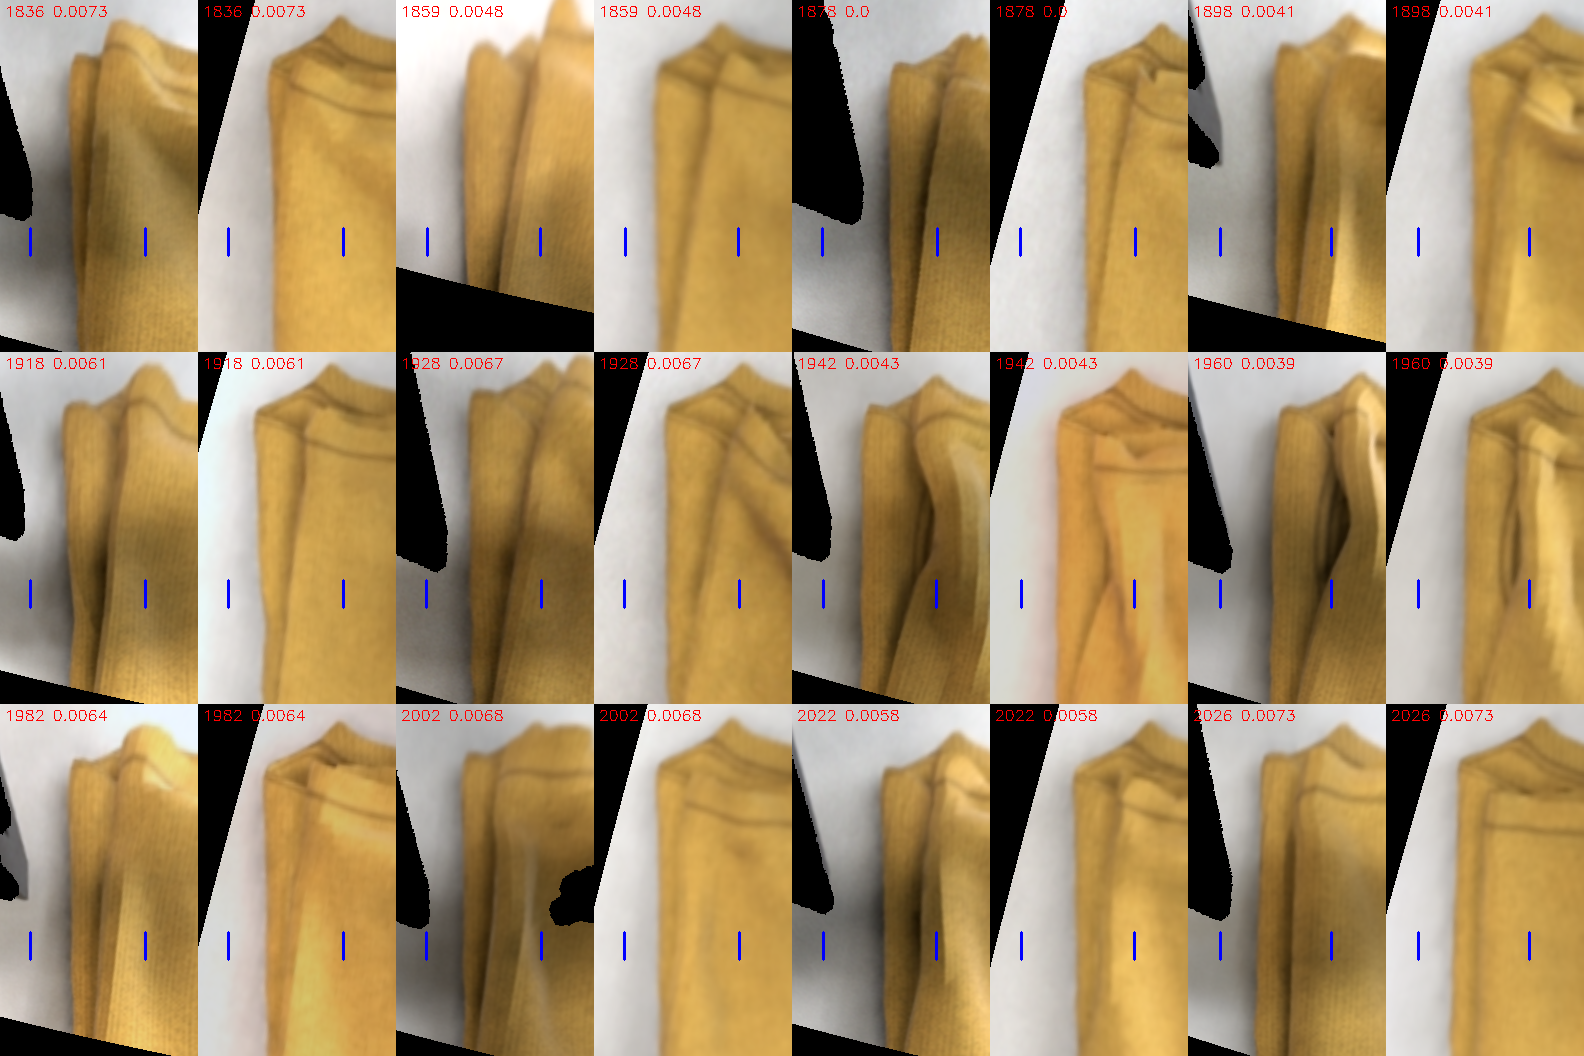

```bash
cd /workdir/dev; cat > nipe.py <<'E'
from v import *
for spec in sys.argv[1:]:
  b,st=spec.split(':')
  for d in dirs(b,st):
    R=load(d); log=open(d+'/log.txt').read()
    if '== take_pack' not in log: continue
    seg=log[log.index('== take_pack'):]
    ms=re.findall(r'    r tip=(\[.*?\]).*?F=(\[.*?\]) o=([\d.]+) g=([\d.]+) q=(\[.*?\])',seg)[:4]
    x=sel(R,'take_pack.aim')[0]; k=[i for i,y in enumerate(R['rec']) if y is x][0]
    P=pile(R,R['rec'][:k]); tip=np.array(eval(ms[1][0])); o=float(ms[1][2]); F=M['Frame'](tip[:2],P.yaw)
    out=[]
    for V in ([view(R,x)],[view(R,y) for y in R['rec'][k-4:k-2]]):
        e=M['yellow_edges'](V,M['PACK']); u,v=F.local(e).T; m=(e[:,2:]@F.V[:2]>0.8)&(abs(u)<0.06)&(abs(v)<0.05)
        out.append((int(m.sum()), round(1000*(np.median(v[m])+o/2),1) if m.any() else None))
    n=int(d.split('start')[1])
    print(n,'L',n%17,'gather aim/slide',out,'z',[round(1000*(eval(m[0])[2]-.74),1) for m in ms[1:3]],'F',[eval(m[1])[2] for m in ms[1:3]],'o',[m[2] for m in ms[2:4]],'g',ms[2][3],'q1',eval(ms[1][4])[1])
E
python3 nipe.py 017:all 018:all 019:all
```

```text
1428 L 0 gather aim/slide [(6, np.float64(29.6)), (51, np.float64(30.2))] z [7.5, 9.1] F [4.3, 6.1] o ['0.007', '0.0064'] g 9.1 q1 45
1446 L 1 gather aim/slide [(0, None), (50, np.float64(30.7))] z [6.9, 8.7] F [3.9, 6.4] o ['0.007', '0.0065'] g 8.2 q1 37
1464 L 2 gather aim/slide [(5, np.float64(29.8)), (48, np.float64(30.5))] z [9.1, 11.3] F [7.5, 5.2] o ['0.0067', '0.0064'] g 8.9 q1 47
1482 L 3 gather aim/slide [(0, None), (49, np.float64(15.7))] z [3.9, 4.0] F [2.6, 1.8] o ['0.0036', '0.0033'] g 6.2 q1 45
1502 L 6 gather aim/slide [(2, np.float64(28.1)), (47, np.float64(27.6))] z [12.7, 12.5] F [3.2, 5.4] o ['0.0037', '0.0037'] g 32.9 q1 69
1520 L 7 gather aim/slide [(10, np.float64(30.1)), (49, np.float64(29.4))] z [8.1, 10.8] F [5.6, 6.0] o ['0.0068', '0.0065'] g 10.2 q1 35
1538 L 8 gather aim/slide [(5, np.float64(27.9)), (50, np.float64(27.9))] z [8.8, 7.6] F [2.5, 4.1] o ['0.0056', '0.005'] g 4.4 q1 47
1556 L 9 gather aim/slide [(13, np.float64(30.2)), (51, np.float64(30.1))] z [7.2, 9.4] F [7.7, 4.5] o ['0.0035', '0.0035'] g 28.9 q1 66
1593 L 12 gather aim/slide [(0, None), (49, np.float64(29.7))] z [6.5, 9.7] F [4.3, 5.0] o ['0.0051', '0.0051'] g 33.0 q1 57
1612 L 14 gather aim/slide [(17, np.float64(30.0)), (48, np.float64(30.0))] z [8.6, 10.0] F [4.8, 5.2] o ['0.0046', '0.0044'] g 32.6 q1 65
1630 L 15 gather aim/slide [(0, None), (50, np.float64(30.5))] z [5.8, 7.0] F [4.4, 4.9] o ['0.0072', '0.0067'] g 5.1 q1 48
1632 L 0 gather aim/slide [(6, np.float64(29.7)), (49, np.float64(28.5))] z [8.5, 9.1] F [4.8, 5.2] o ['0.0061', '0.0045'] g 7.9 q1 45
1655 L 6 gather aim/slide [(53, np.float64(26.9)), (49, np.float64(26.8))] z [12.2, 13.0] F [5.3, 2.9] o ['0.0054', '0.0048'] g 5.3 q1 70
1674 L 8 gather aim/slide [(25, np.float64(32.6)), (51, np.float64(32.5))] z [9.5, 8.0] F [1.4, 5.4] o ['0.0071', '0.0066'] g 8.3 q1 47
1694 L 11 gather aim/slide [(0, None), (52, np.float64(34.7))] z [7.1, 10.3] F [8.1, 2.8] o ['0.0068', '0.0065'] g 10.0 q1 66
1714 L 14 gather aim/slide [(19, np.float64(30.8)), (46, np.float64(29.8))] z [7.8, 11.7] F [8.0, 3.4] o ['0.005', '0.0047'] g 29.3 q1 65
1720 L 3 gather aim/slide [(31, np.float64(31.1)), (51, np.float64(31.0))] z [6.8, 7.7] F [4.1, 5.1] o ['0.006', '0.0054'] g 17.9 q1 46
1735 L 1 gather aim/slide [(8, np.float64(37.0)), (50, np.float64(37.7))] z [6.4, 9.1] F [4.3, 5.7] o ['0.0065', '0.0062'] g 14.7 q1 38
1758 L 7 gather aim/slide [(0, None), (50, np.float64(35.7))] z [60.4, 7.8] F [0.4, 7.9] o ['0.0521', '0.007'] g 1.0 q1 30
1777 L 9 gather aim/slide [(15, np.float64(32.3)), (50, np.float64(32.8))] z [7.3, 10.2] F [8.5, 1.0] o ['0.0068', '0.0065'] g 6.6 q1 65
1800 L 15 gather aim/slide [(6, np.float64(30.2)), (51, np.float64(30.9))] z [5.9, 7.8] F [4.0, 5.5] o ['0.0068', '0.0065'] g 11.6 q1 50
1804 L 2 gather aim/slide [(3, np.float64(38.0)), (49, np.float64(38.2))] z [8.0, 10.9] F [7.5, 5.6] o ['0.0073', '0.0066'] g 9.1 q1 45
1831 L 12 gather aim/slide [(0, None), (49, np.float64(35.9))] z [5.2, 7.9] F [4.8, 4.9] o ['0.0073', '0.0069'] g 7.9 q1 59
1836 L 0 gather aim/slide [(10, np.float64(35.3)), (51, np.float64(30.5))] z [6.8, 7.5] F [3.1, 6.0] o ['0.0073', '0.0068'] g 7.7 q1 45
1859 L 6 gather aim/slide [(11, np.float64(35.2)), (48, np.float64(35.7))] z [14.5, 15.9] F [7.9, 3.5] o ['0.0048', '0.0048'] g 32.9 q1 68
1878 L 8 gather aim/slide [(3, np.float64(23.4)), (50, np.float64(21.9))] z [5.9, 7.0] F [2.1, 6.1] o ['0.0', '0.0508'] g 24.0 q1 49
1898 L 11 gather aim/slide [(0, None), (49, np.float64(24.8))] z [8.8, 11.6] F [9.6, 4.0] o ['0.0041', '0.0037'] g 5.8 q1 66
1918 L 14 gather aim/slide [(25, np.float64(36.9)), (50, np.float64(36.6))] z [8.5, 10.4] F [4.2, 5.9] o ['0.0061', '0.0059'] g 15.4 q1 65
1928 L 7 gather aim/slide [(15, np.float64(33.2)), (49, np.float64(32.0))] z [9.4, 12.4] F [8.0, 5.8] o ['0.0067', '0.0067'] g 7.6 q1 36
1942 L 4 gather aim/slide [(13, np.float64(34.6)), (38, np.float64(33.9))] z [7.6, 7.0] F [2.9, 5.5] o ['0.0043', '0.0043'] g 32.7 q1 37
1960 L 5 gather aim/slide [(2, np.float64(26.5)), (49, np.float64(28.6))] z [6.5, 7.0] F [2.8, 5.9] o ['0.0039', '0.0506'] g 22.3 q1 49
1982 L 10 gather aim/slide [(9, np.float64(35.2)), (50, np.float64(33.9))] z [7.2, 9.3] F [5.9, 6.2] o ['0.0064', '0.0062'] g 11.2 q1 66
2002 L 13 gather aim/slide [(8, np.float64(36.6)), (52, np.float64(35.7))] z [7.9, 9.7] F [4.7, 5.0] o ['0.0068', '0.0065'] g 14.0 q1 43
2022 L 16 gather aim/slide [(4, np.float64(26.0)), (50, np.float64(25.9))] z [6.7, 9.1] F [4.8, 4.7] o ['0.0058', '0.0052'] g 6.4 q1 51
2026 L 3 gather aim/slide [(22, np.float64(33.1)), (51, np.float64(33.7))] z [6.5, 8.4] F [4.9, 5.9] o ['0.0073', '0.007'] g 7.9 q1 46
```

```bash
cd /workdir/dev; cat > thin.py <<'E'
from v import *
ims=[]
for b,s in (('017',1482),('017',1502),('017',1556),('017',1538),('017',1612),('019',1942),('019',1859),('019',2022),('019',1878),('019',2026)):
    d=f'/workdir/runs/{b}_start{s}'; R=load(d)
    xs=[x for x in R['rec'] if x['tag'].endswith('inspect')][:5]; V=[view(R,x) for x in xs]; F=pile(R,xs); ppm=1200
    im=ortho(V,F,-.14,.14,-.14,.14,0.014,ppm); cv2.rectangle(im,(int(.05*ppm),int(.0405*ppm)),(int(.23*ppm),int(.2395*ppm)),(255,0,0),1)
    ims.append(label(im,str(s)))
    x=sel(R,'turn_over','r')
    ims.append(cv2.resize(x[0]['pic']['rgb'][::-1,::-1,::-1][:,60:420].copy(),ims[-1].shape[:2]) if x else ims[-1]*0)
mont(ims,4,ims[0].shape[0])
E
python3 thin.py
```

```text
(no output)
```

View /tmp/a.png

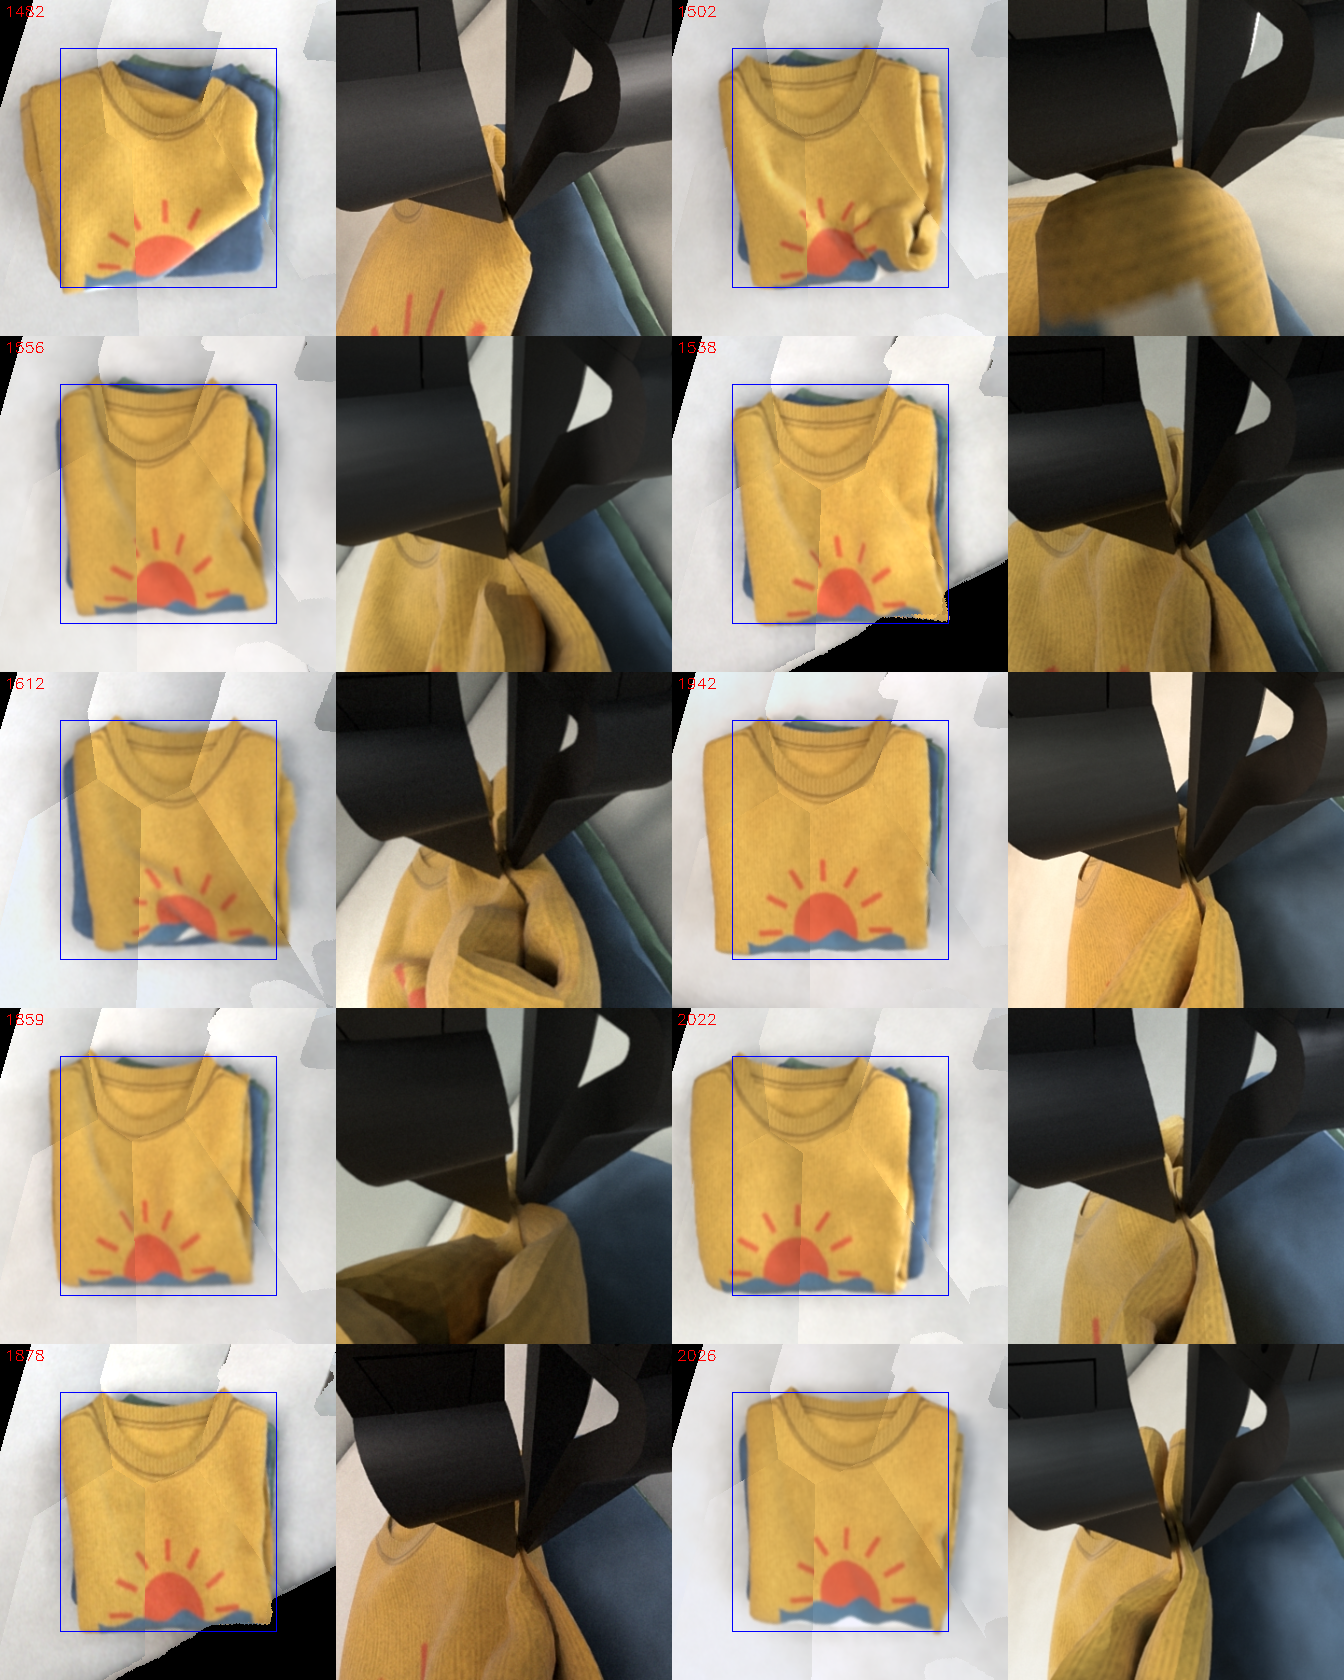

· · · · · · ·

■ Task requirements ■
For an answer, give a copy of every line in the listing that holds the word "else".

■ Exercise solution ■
        out.append((int(m.sum()), round(1000*(np.median(v[m])+o/2),1) if m.any() else None))
    ims.append(cv2.resize(x[0]['pic']['rgb'][::-1,::-1,::-1][:,60:420].copy(),ims[-1].shape[:2]) if x else ims[-1]*0)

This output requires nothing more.